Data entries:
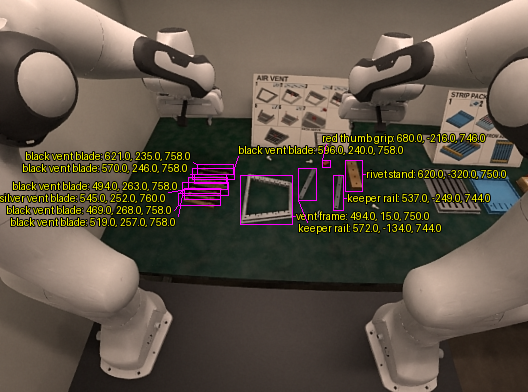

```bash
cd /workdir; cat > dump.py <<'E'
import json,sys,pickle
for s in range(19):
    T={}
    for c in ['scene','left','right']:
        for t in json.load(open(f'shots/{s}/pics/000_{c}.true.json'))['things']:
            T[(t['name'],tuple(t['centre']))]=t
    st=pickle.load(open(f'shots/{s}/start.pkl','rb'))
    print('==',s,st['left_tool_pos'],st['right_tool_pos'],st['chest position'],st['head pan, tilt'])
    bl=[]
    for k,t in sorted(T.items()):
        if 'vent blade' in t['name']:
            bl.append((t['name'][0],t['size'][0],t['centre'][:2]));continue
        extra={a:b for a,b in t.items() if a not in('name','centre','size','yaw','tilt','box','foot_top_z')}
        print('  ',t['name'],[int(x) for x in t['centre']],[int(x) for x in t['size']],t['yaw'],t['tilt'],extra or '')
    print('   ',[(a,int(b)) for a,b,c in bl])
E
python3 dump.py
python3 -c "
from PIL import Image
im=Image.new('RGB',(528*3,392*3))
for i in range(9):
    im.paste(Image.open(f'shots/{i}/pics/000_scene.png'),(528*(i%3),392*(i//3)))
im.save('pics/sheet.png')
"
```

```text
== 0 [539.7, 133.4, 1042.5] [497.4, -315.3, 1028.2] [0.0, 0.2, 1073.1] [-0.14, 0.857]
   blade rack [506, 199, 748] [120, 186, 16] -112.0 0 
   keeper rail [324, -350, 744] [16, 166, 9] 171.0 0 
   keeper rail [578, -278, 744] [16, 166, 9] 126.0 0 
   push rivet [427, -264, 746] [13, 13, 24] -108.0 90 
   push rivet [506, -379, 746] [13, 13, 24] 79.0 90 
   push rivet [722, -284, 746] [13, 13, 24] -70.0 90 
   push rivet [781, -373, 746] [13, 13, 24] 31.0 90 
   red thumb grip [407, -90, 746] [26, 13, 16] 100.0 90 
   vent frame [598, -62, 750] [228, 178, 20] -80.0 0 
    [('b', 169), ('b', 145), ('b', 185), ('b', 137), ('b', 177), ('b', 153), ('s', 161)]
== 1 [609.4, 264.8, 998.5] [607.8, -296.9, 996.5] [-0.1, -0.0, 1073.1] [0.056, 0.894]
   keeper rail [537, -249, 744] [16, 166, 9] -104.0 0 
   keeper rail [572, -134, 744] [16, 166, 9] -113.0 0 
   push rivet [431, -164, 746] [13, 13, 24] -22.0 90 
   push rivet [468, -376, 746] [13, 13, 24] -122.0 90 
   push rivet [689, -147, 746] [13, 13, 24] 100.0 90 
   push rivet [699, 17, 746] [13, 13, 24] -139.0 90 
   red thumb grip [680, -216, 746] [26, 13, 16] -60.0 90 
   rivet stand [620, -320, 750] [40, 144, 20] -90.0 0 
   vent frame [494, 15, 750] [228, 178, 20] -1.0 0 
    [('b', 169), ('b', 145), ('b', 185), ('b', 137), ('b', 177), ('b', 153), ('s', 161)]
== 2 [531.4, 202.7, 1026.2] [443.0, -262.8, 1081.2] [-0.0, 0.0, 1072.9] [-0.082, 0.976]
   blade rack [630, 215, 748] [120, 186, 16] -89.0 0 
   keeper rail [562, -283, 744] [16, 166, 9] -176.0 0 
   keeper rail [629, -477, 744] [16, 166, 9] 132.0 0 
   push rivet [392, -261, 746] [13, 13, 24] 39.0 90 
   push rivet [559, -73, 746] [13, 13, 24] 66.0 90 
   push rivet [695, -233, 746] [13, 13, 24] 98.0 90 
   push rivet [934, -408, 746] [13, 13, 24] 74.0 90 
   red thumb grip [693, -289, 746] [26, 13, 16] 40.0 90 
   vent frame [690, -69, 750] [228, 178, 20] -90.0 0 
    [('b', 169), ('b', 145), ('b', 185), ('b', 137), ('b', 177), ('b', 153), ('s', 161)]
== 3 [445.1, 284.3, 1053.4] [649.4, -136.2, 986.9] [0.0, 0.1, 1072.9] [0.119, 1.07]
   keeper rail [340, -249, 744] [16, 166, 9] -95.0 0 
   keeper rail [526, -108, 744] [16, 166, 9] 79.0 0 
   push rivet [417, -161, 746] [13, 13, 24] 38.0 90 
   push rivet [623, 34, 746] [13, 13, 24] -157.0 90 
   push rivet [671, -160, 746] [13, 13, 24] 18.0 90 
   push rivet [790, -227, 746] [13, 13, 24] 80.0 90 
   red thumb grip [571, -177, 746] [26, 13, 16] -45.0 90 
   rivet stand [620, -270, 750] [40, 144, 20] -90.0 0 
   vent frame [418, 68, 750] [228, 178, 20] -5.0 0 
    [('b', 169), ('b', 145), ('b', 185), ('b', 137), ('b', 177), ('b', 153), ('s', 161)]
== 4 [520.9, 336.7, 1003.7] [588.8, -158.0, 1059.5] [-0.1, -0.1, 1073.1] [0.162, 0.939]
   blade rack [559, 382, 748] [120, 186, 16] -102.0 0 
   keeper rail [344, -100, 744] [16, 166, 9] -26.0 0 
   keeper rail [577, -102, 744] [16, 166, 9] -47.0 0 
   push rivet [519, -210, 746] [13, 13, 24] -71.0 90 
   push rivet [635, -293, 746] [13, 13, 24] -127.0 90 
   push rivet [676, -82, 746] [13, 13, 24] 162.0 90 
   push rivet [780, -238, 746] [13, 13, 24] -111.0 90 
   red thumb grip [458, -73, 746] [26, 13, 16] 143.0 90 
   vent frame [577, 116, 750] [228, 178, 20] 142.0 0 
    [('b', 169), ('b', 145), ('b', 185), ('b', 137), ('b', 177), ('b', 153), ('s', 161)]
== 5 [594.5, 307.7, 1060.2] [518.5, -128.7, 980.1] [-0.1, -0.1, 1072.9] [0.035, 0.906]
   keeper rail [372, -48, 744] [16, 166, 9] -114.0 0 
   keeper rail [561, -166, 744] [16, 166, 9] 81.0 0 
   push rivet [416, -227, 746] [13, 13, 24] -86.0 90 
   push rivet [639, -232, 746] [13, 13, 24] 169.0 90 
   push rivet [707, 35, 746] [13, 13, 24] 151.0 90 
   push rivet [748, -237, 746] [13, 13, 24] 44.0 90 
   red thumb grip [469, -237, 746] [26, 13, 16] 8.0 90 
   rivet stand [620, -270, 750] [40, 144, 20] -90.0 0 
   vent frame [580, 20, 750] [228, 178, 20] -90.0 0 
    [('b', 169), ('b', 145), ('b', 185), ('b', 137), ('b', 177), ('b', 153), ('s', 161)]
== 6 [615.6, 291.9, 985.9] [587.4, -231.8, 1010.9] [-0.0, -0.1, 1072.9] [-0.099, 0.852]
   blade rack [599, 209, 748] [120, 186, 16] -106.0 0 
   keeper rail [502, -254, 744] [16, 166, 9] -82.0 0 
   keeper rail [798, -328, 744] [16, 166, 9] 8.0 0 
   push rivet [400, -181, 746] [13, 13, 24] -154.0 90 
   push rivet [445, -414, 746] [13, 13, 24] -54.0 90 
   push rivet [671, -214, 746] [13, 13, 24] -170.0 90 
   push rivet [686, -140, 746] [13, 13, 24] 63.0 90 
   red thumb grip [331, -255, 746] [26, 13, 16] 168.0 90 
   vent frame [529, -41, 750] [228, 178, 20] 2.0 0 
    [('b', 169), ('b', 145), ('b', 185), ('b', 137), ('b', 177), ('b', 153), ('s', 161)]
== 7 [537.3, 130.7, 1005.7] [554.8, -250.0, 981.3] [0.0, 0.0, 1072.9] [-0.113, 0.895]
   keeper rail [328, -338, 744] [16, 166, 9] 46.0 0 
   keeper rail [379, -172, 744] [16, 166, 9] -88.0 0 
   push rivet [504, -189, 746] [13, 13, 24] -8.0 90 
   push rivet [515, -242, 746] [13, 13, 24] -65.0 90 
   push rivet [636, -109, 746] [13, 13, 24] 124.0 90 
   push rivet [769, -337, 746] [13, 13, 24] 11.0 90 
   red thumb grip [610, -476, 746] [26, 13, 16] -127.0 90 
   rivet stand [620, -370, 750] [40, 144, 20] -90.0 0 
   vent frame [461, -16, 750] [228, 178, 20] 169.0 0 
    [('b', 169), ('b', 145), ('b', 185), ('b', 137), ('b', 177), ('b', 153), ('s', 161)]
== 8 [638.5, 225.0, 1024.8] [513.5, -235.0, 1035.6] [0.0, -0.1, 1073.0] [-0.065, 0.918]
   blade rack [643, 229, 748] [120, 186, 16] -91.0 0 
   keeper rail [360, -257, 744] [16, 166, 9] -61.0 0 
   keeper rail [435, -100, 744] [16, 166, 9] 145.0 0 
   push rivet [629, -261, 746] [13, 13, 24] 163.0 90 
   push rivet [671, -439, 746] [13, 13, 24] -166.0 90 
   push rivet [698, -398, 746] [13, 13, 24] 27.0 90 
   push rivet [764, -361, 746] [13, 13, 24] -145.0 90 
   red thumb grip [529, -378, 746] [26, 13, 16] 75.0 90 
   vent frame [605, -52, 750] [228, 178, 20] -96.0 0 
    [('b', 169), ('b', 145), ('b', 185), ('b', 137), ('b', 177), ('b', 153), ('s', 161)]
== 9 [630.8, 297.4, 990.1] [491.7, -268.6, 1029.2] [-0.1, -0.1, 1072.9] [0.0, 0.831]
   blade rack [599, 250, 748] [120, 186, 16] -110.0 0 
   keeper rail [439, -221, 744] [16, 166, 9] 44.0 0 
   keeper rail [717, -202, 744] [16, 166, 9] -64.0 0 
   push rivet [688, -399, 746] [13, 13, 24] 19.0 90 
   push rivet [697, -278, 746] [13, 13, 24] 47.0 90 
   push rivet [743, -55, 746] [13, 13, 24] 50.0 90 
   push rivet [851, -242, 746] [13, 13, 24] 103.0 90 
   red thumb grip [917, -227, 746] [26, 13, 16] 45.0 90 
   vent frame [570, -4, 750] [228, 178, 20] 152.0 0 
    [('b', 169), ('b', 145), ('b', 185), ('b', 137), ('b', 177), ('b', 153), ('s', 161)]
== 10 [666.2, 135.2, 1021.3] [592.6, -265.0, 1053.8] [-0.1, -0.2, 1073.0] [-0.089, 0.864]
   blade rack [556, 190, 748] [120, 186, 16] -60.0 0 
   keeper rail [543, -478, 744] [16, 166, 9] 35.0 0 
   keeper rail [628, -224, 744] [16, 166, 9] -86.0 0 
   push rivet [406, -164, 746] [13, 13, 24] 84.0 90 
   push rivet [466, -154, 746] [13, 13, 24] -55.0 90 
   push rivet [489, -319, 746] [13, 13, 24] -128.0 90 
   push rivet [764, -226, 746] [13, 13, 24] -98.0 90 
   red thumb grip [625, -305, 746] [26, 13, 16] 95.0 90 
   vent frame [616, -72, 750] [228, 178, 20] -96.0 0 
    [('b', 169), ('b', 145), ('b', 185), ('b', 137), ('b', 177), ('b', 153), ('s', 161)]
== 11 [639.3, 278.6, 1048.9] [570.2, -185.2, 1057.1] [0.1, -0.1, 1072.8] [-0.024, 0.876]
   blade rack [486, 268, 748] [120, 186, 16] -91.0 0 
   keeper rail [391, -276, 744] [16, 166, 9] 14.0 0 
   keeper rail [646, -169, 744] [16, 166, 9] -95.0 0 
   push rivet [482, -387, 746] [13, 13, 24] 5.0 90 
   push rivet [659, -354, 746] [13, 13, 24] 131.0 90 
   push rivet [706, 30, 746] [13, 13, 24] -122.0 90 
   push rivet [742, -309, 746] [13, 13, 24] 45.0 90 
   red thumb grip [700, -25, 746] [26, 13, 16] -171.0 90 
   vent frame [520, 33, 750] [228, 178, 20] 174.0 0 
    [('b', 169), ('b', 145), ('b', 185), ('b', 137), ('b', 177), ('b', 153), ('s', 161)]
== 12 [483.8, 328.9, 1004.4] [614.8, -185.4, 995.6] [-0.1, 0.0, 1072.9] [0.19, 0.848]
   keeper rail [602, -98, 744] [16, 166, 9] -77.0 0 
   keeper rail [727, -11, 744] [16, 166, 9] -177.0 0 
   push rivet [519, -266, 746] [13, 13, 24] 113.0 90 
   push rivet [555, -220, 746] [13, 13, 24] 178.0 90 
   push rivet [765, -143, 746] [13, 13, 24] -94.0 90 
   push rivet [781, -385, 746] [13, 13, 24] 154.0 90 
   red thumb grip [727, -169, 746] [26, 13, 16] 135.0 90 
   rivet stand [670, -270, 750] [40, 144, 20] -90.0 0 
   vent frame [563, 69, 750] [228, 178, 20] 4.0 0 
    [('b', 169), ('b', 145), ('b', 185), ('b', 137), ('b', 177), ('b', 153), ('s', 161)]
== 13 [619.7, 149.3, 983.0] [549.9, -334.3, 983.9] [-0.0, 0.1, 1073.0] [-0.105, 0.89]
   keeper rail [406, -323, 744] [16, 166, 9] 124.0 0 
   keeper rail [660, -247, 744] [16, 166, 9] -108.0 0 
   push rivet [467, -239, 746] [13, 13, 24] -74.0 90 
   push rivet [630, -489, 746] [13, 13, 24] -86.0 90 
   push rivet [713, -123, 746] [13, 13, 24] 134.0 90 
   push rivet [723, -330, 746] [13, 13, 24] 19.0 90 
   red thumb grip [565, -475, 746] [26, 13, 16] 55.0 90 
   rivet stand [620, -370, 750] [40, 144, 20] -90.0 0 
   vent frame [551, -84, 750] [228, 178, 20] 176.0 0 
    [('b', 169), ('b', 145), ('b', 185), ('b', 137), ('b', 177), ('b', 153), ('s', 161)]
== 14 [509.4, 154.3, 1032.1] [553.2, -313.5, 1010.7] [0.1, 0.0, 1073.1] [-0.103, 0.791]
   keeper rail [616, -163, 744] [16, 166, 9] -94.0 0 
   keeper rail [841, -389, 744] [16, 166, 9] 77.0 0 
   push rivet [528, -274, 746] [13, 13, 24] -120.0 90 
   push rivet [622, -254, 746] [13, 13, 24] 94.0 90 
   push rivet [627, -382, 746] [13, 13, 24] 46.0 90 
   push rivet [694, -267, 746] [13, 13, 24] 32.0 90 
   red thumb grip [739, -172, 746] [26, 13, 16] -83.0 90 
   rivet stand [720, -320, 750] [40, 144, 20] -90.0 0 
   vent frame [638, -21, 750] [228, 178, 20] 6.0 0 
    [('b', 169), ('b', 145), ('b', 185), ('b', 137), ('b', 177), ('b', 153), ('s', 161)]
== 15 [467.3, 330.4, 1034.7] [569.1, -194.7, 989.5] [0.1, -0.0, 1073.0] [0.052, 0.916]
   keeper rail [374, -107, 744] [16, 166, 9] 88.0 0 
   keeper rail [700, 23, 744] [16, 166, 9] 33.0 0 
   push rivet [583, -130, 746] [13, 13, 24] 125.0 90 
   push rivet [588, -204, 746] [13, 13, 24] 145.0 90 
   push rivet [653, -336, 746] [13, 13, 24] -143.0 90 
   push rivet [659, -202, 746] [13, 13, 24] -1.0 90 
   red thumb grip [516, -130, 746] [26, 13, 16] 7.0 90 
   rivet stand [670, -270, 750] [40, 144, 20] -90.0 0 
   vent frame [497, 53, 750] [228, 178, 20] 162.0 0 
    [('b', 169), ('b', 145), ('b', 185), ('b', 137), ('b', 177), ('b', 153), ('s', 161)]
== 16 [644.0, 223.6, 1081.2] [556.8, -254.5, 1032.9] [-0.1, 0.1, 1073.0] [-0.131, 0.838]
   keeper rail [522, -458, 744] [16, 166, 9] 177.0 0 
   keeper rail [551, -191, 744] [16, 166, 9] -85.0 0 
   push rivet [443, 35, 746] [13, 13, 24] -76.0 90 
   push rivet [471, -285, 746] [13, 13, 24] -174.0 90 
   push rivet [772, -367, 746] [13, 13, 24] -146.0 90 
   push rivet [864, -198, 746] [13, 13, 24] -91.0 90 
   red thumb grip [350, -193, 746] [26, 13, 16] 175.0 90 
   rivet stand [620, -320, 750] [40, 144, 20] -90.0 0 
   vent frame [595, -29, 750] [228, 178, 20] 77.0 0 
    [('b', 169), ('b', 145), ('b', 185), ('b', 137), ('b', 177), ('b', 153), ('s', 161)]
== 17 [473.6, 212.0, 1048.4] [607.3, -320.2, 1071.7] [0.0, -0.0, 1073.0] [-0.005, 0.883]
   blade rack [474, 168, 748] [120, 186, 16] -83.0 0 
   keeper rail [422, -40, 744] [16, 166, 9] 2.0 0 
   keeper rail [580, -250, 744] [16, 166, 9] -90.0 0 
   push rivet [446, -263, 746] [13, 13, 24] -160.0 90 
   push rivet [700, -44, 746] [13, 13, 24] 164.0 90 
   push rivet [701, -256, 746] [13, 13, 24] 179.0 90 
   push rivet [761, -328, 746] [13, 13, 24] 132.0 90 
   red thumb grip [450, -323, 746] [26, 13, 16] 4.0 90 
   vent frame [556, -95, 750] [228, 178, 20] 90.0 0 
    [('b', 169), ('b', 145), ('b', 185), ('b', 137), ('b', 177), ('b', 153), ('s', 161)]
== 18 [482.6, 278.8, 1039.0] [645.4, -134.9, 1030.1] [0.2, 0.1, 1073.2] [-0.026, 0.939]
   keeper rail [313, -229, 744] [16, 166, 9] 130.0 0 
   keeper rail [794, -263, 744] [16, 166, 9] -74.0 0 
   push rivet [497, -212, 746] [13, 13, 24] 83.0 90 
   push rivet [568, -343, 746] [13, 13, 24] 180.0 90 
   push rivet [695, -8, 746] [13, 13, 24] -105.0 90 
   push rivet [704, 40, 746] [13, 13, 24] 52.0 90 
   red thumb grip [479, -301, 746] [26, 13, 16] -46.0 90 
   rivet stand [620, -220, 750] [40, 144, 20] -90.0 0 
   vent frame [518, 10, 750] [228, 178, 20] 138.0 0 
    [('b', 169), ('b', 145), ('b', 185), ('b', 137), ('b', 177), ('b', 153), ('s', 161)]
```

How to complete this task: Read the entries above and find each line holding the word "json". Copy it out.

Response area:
import json,sys,pickle
        for t in json.load(open(f'shots/{s}/pics/000_{c}.true.json'))['things']:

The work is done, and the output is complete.